- Pela Redação
- 29/05/2023
O governo federal planeja implementar medidas de proteção aos exportadores brasileiros diante das tarifas de 25% impostas pelos Estados Unidos contra produtos nacionais, com vigência a partir de 22 de julho. O anúncio foi feito pelo Escritório do Representante de Comércio dos EUA (USTR) após investigação sobre práticas comerciais brasileiras.
Para mitigar os efeitos econômicos, a administração estuda ampliar o Plano Brasil Soberano, inicialmente apresentado em resposta ao tarifaço de 50% anunciado pelo presidente americano Donald Trump no ano anterior. O ministro da Fazenda, Dario Durigan, confirmou que o governo possui mecanismos preparados para proteger empresas e empregos afetados.
"Já temos os instrumentos de proteção às nossas empresas e de empregos prontos. Os setores afetados serão convocados e ampliaremos e reforçaremos o Plano Brasil Soberano", declarou Durigan em entrevista coletiva. Segundo ele, o novo pacote será estruturado nos moldes de medida provisória anterior, mas com volume menor, considerando a extensa lista de exceções nas tarifas americanas.
A medida anterior liberou crédito extraordinário de R$ 30 bilhões do Fundo Garantidor de Exportações (FGE), operacionalizado pelo Banco Nacional de Desenvolvimento Econômico e Social (BNDES).
O governo realizou rodadas de reuniões com setores produtivos para identificar necessidades específicas e estruturar respostas direcionadas. O ministro do Desenvolvimento, Indústria e Comércio, Márcio Elias, explicou que o objetivo inclui mapear contrapartes americanas que dependem de produtos brasileiros e podem sofrer impactos com a tributação.

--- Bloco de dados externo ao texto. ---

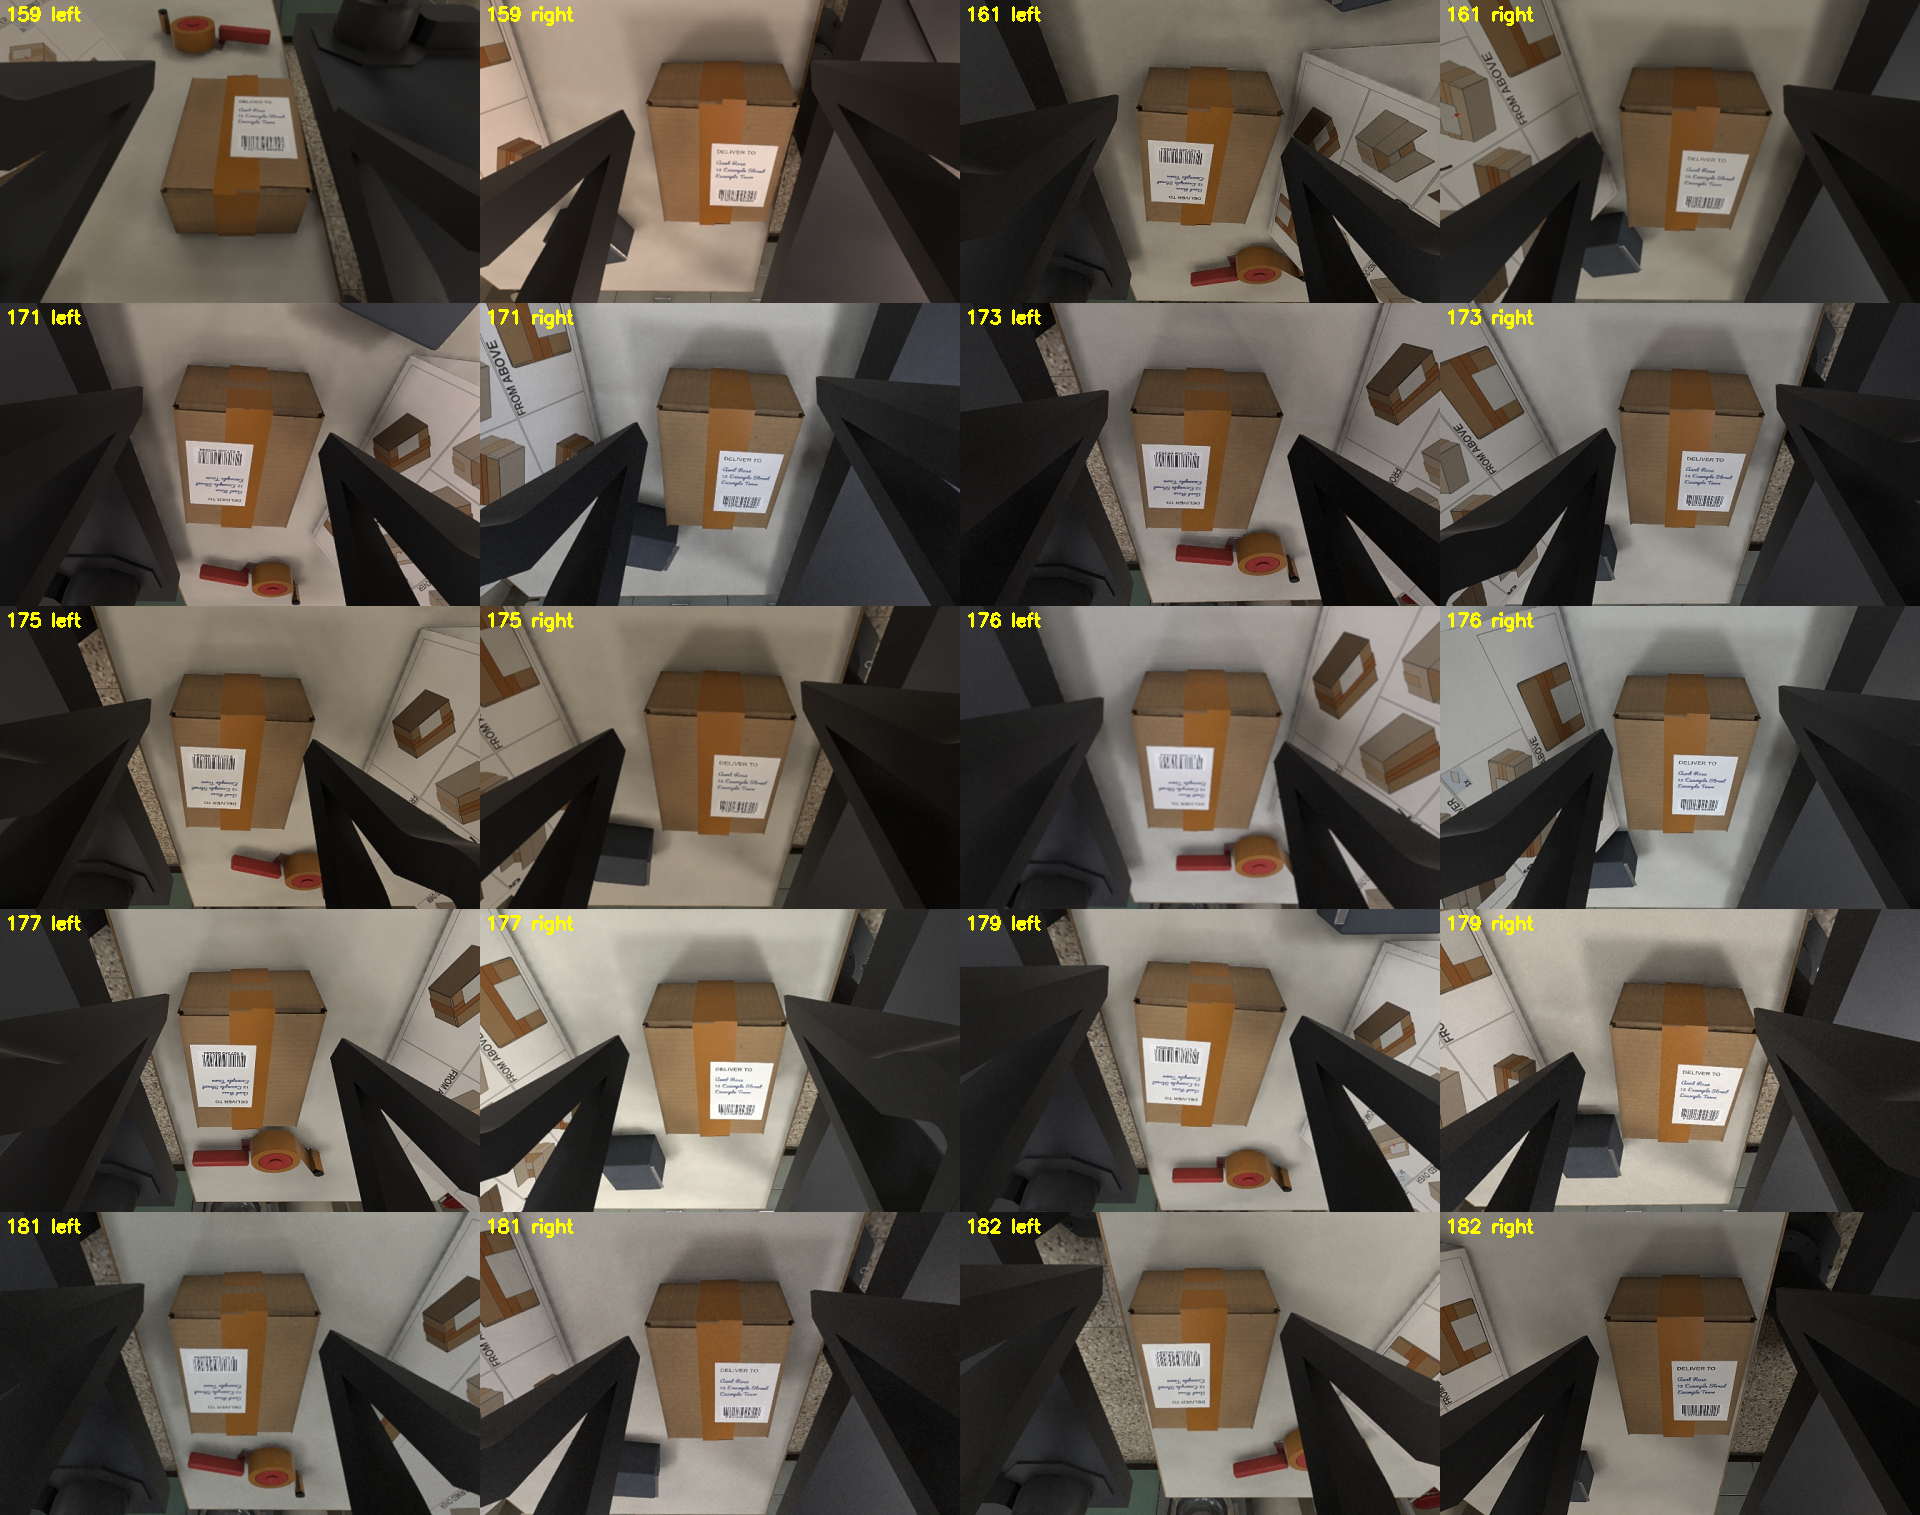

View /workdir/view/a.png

O Plano Brasil Soberano funciona em três eixos: medidas de socorro financeiro, proteção trabalhista e diplomacia comercial. Entre as ações previstas estão linhas de crédito para exportadores, abertura de novos mercados para pequenas empresas, aquisição governamental de produtos perecíveis como frutas e carnes, diferimento de impostos e ampliação dos prazos de drawback.
O programa Reintegra, que devolve percentuais de tributos pagos na cadeia produtiva, foi expandido para todas as indústrias exportadoras, com pequenas e microempresas recebendo até 6% de restituição. Essa iniciativa custou R$ 5 bilhões em renúncia fiscal.
Quanto à resposta diplomática, o Brasil acionará a Lei de Reciprocidade e apresentará controvérsia perante a Organização Mundial do Comércio (OMC). Porém, empresários demonstram cautela quanto a medidas retaliativas que possam prejudicar negociações.
Os produtos que escapam das tarifas incluem café, carne bovina, peixe, terras-raras e laranja. Sofrem tributação maquinário agrícola, equipamentos de mineração, calçados, vestuário, etanol, açúcar orgânico, celulose de dissolução e certos produtos químicos de uso industrial.